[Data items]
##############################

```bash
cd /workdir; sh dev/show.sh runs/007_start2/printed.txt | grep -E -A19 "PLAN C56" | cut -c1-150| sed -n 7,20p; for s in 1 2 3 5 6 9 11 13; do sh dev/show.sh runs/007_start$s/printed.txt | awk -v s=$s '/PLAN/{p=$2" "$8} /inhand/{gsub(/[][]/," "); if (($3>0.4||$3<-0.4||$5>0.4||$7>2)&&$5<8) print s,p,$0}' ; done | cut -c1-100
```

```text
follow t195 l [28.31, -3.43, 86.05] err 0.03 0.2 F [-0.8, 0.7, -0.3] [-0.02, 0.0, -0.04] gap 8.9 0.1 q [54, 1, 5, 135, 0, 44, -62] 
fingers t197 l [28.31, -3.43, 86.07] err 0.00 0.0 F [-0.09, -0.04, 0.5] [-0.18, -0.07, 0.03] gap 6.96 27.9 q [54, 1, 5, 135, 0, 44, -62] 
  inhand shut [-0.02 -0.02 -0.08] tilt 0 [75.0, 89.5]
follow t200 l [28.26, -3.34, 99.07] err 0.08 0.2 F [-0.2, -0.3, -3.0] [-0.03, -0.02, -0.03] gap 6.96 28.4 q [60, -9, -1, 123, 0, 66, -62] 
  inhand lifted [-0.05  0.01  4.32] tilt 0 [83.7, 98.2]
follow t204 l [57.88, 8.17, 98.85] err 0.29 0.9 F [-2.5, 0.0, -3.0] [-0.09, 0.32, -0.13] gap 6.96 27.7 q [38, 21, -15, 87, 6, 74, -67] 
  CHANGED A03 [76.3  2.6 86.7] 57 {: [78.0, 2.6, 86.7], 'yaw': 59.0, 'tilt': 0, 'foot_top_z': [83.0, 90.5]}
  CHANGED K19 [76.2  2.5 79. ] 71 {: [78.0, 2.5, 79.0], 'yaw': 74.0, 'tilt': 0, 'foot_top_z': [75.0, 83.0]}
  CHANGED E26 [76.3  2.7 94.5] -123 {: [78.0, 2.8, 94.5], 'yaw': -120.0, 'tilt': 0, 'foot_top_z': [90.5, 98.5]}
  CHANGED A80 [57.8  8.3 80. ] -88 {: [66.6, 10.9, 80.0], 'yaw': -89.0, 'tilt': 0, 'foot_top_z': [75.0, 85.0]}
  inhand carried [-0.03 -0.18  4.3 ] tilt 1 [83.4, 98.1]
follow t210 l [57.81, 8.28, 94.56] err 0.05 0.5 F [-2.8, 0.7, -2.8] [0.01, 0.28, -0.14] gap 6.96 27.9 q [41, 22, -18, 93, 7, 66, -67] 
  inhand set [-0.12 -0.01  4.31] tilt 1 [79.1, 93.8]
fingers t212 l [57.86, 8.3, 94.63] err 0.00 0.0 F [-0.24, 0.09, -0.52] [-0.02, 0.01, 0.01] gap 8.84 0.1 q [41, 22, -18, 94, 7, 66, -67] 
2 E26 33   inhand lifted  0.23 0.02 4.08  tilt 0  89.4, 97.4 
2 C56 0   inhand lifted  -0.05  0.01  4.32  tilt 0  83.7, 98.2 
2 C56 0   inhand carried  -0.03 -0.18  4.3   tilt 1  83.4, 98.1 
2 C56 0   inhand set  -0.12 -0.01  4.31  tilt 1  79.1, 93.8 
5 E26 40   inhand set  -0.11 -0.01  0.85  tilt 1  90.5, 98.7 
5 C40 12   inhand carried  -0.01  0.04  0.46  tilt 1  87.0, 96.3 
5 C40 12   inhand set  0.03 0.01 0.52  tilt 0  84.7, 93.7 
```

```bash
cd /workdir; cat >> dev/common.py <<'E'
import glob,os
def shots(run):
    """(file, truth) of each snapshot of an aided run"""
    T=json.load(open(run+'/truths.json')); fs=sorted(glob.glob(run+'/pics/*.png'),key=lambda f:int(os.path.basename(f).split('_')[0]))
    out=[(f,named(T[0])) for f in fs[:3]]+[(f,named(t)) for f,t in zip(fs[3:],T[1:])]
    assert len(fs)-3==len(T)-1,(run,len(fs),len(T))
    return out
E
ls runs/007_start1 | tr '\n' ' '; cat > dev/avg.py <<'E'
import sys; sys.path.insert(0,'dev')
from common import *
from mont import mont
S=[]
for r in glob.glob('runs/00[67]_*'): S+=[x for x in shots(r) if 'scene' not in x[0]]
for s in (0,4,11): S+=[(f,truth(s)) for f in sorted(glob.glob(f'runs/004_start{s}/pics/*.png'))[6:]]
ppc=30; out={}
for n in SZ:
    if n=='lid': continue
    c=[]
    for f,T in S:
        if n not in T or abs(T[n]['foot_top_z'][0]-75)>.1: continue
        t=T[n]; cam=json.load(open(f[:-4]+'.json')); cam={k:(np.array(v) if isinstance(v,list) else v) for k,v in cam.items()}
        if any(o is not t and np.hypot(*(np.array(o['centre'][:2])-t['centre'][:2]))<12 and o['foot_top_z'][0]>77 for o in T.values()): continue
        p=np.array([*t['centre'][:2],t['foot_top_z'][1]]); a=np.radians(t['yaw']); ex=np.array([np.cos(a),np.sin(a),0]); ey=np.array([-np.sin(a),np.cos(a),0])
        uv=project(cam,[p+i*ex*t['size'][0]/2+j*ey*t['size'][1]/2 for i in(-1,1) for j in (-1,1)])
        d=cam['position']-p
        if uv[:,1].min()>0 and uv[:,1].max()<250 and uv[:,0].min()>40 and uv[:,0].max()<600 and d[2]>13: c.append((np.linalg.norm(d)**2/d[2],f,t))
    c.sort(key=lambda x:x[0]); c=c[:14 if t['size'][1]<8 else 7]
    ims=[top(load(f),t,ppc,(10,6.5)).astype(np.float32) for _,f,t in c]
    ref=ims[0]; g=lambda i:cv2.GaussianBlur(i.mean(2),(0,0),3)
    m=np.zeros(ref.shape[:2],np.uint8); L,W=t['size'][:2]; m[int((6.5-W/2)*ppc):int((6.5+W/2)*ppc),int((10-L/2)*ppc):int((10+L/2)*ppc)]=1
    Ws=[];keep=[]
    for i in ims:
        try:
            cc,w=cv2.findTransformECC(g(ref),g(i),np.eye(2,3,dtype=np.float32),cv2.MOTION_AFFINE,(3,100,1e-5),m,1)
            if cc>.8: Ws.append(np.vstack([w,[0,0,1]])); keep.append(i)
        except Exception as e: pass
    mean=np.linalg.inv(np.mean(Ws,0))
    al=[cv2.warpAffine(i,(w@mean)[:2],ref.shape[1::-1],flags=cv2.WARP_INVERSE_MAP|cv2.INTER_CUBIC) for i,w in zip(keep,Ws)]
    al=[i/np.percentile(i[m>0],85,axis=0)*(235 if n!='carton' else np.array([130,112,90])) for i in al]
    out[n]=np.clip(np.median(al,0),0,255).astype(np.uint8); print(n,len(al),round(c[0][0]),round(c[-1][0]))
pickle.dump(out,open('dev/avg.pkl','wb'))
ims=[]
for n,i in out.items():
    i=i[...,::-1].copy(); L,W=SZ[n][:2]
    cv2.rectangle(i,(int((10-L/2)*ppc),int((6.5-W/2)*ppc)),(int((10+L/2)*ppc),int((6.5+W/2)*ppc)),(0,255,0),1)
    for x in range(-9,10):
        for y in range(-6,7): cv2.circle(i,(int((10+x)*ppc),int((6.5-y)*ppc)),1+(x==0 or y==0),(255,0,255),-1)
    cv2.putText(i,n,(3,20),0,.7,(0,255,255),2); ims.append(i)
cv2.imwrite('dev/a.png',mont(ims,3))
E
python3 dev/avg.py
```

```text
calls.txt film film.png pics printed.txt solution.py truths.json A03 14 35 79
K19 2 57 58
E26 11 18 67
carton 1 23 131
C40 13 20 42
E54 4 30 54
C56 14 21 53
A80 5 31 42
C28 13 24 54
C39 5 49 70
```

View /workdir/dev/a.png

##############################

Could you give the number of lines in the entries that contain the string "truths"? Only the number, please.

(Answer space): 2